This Bitter Earth: Billy Porter reveals all about his West End directorial debut (EXCLUSIVE)
Billy Porter talks truth, rage and radical love as his West End directorial debut ‘This Bitter Earth’ lands in Soho Theatre

On a close June afternoon in southeast London, Attitude steps into a sparse, fluorescent-lit rehearsal space: four chairs placed in its centre, a refreshments table in dire need of replenishment in from the side, and the constant thrumming of an aged air conditioning unit dominating the room. This is an ‘in-between’ space, a space charged with the relentless emotional heavy-lifting of four people busy at work, building something raw and powerful.
It is here that Billy Porter’s West End directorial debut is being constructed. This Bitter Earth, written by Harrison David Rivers, is a searing exploration of love, race and identity through the story of an interracial gay couple, Jesse (Omari Douglas), a Black playwright, and Neil (Alexander Lincoln), a white activist.



“It’s nice to know… even when I haven’t been in the director’s chair for a long time, I still got it,” smiles Porter. The play may mark his debut on the London stage, but Porter is no novice when it comes to directing. “The problem solving is my favourite part. The creation of something, from the page to the stage.” Porter contrasts the director’s chair with having recently finished a stint as The Emcee, in Cabaret. “I had an amazing time… it’s also eight shows a week. It’s more than an ocean, we are athletes. There’s nothing outside of doing that, when that is happening, so you gotta really want to be doing it, and I really love Cabaret.”
“The play is just truth, through and through” – Omari Douglas
A world away from the glamour of the Kit Kat Club, our conversation halts briefly as we put the air conditioning unit out of its misery. “The Brits are so quiet”, Porter jokes, referencing this writer’s own voice projection. When Billy Porter offers feedback, you act on it.
With throats cleared, conversation turns to the sanctity and emotional balm that the theatre has long provided for the LGBTQ+ community. Writer Harrison David Rivers reflects on the gift that theatre has offered him over the years. “The theatre has always been a kind of church for me. It’s always been a sacred space,” he says. “When I write a play, it’s a blueprint for whomever decides to engage with it… I want them to feel all the things that the characters feel, to leave having experienced something. Leave lighter, and/or encouraged, and/or empowered, raring to go, to change something, to tear something down.”
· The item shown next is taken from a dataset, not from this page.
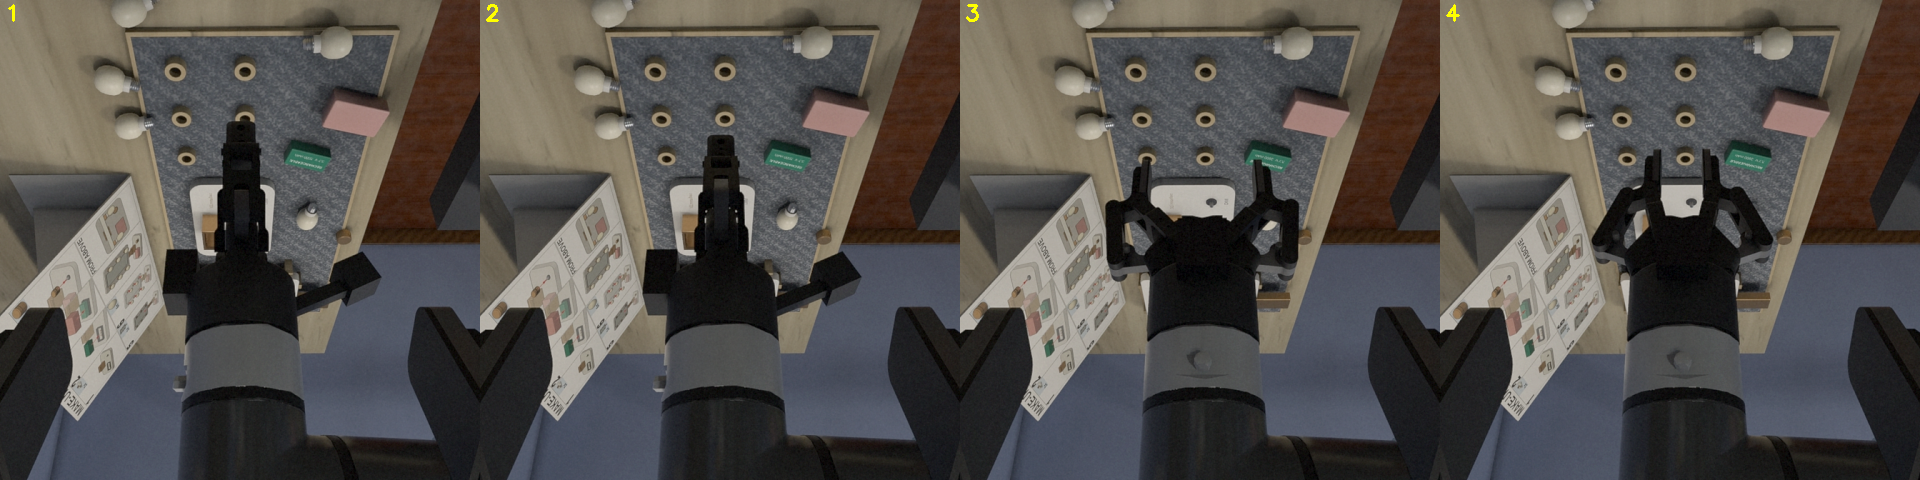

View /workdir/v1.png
Rivers has a definite idea of his ideal target audience – or mindset – of who he wants to be impacted by This Bitter Earth: everyone. Full stop. “I want all. I want everybody. I think this story is for everyone.”
Actor Alexander Lincoln – known for roles in rugby drama In From the Side and Emmerdale – reflects with disarming honesty. “I mean, I come from Surrey… Growing up, there wasn’t a lot of diversity, and I think that as open minded as a lot of people are that I grew up with – we, they, all of us – don’t discuss the topics of this play as much as I think we should”.
Lincoln also highlights the vulnerability at the heart of his performance. “There’s a lot of white guilt that stops a lot of people engaging in the discussion and the discourse. Billy and Harrison have allowed us to talk, and really get into the basis of what is being said. I think that’s been a really beautiful aspect of the rehearsal process.”
On his character Jesse, Omari Douglas says he’s simply trying to make sense of his existence – while also being a Black gay person in America. “He’s making sense of stuff and he’s trying to survive.” Douglas goes on to acknowledge that the African American experience is not his own, yet the existence of intersectionality and “the justification that you have to make for yourself, time and time again” is something that is entirely familiar. “The play is just truth, through and through.”
In thinking of a single image or scene that might stay with an audience long after watching This Bitter Earth, Porter reflects emotionally on the characters’ arcs. “It’s a very simple image. It’s just sitting at the foot of the stage…” Porter takes a long pause as the scene flashes before him. “Even those of us who sort of revel in this idea that we’re fine alone, that we’re independent… that we can do it by ourselves… to have the courage to be vulnerable enough to say, ‘I can’t do this by myself. And I don’t want to actually’. That, for me, is the transformational nature of this story”.
As we wrap our interview, a silence lingers. The air shifts, and the room slowly exhales. The spell cast by these four artists in their rehearsal space – thick with honesty and heat – is potent. On stage, in the intimate walls of Soho Theatre, you’ll feel it. Deeply. And then some.
This Bitter Earth is at Soho Theatre on 18–26 July 2025.